Güneşten korunmanın en temel önlemlerden biri olduğunu söyleyen Doç. Dr. Nalan Akgül Babacan şöyle devam etti: “Ülke olarak doğru güneşlenmeyi öğrenmemiz ve uygulamamız lazım. Güneş ışınlarının yeryüzüne dik ve yoğun indiği, 10:00-16:00 saatleri arasında korunmasız güneş maruziyeti sakıncalıdır. Açık renk giysiler güneş ışınlarını açıkta kalan cildimize yansıtabileceğinden, koyu renkli ve sık dokunmuş giysiler, şapka ve gözlük kullanılmalıdır. Ayrıca açıkta kalan vücut bölgeleri için güneşten koruyucu ürünler kullanılmalıdır. En sık yapılan hata, ürünleri yetersiz miktarda kullanmaktır. Örneğin yüz için her seferinde yaklaşık 3 cc (1 çay kaşığı=2,5 cc) koruyucu sürülmelidir. Tercihen 30 ve üzeri koruma sağlayan koruyucular, güneşe çıkmadan 15-20 dk. önce sürülmeli ve terleme, duş alma, denize girme durumunda tekrar uygulanmalıdır. Solaryumdan da kaçınılmalıdır. Bir diğer önlem, her bireyin kendi cildini düzenli aralıklarla incelemesi, hızlıca büyüyen ben benzeri oluşum ya da değişime uğrayan bir ben fark etmesi durumunda zaman yitirmeden dermatoloji uzmanına başvurmasıdır.”

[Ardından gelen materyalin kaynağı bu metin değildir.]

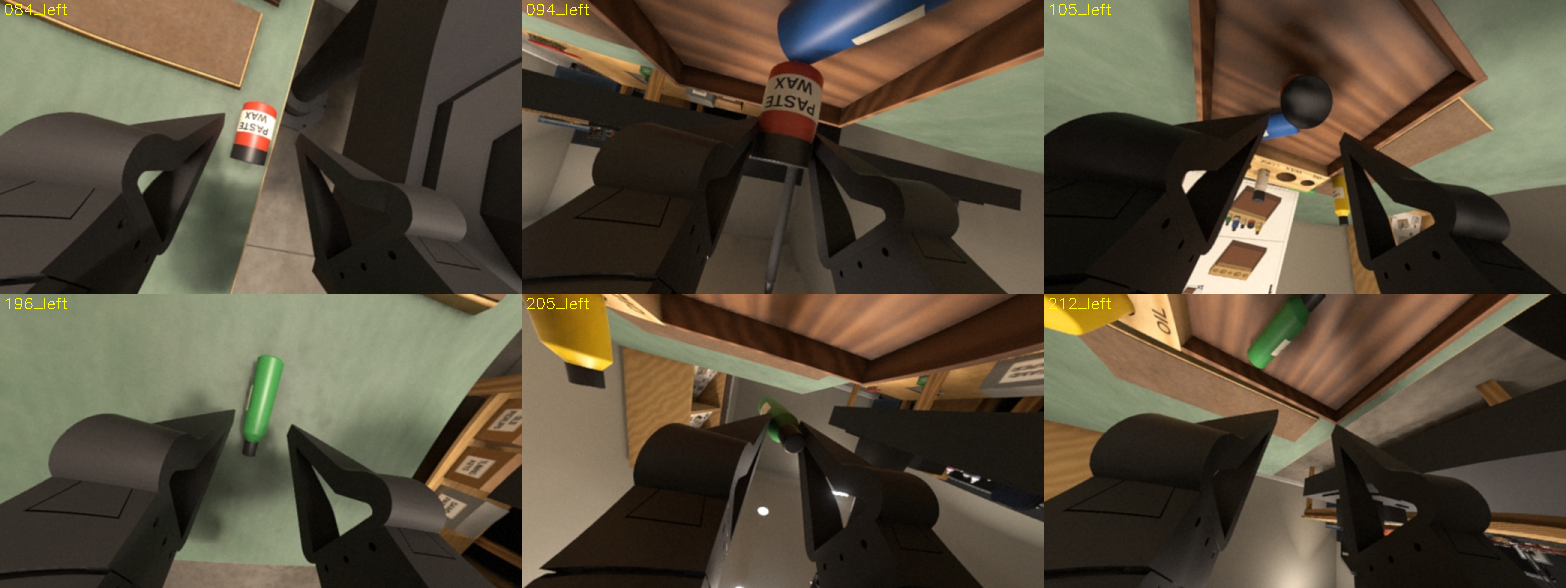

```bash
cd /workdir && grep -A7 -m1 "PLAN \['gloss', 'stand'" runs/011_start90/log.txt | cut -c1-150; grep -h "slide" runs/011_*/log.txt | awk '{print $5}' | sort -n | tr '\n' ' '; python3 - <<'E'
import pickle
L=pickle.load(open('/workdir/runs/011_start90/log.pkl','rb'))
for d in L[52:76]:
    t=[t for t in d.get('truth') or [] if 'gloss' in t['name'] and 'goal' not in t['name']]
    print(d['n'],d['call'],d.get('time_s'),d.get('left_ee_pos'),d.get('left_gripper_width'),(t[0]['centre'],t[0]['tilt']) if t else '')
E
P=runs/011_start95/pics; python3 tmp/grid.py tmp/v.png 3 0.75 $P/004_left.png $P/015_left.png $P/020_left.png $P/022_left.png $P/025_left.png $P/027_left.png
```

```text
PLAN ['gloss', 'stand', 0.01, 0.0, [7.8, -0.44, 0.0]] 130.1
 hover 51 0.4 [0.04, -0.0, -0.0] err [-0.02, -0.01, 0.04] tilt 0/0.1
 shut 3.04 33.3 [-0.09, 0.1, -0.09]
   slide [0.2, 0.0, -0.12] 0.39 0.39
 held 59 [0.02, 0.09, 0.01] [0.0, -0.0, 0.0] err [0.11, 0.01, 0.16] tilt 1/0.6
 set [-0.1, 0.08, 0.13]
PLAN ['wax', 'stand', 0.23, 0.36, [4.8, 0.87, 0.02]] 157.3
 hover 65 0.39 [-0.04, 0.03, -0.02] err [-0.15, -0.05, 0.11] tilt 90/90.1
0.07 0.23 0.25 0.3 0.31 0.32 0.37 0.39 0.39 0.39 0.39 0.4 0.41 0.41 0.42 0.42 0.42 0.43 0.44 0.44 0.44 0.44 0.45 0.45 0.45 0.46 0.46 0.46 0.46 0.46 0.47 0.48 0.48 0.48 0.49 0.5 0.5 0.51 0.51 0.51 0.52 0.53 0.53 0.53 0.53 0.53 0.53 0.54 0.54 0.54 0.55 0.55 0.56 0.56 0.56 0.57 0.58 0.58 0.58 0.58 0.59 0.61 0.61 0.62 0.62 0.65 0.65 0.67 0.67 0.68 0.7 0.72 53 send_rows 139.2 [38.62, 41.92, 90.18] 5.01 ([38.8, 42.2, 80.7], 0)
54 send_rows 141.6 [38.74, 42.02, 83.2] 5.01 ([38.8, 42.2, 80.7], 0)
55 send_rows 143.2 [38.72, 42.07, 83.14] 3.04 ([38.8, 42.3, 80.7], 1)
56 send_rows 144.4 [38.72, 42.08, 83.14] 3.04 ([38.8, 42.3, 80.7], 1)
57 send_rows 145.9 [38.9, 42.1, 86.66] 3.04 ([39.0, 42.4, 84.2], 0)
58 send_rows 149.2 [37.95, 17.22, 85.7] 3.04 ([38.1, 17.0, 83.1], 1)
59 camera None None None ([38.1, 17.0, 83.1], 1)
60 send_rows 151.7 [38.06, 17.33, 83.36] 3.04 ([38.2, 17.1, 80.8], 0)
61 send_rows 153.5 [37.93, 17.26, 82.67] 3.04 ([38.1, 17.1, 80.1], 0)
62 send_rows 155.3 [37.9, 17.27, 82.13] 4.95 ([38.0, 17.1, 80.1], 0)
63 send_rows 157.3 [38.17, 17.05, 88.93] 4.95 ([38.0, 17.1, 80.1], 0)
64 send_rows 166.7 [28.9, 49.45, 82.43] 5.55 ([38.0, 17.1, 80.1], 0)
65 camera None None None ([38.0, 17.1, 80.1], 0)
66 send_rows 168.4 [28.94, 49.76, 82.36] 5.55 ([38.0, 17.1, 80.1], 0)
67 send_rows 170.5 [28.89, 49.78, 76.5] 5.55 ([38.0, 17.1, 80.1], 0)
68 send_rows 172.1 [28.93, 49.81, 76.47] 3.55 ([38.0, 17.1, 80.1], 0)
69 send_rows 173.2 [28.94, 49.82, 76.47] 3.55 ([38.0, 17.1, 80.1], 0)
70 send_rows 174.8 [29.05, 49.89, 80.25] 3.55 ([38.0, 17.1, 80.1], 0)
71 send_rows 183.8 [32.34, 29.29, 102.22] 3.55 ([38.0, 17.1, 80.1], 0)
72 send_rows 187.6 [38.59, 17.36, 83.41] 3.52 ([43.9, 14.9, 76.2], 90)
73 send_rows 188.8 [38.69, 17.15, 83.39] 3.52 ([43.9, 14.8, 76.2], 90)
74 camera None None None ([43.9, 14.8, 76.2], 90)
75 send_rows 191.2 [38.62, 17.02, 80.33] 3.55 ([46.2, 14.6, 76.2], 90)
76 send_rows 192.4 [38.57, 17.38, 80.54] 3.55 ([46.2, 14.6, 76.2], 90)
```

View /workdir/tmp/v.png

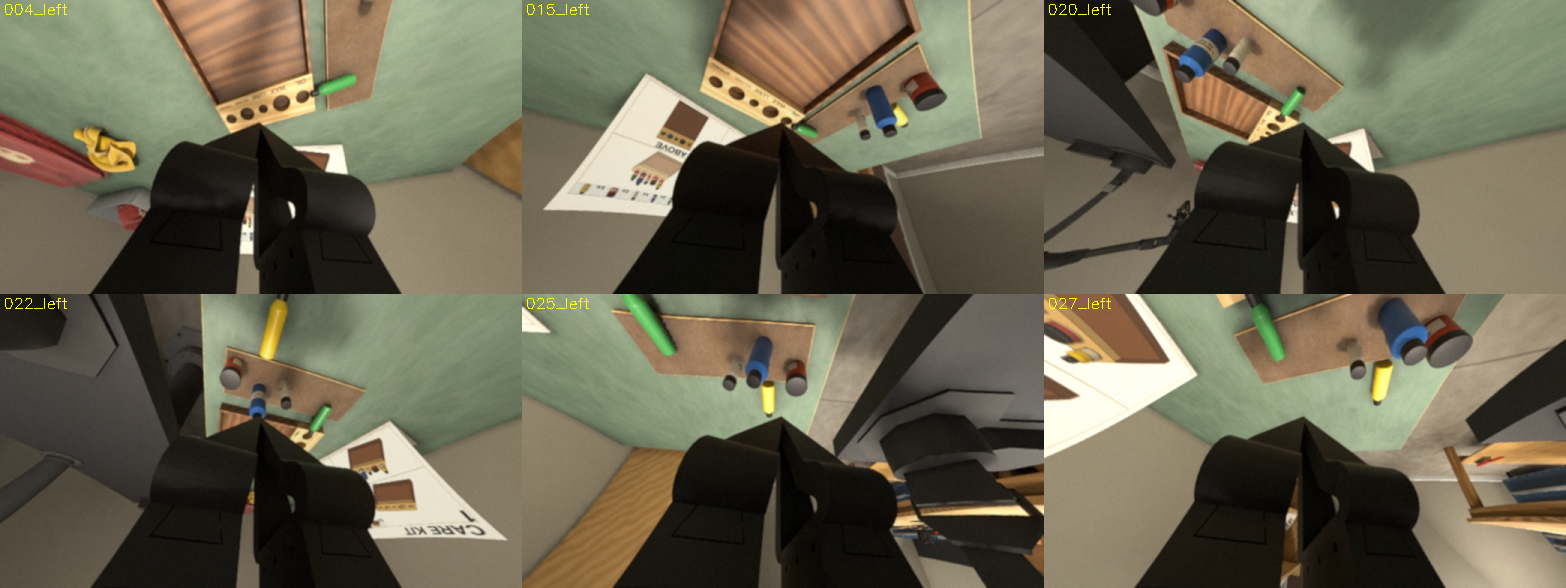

 “Tümöre bıçak değmez” inancı tamamen yanlış

Şüpheli lezyonların biyopsiyle veya cerrahi müdahaleyle çıkarılması gerektiğini belirten Doç. Dr. Nalan Akgül Babacan şunları söyledi: “Halen, halk arasında ‘bıçak değince kanser yayılır' inancı hakim ancak muayene bulguları sonrasında melanoma olması olası tüm lezyonlar cerrahi olarak kesinlikle çıkartılmalıdır. Bıçak değmesinin hastalığı yayacağı inancı tümüyle asılsız ve yanlıştır. Ne yazık ki bu yanlış inanç hastaların erken tedavi ve şifa şansını yitirmelerine neden olabilmektedir.”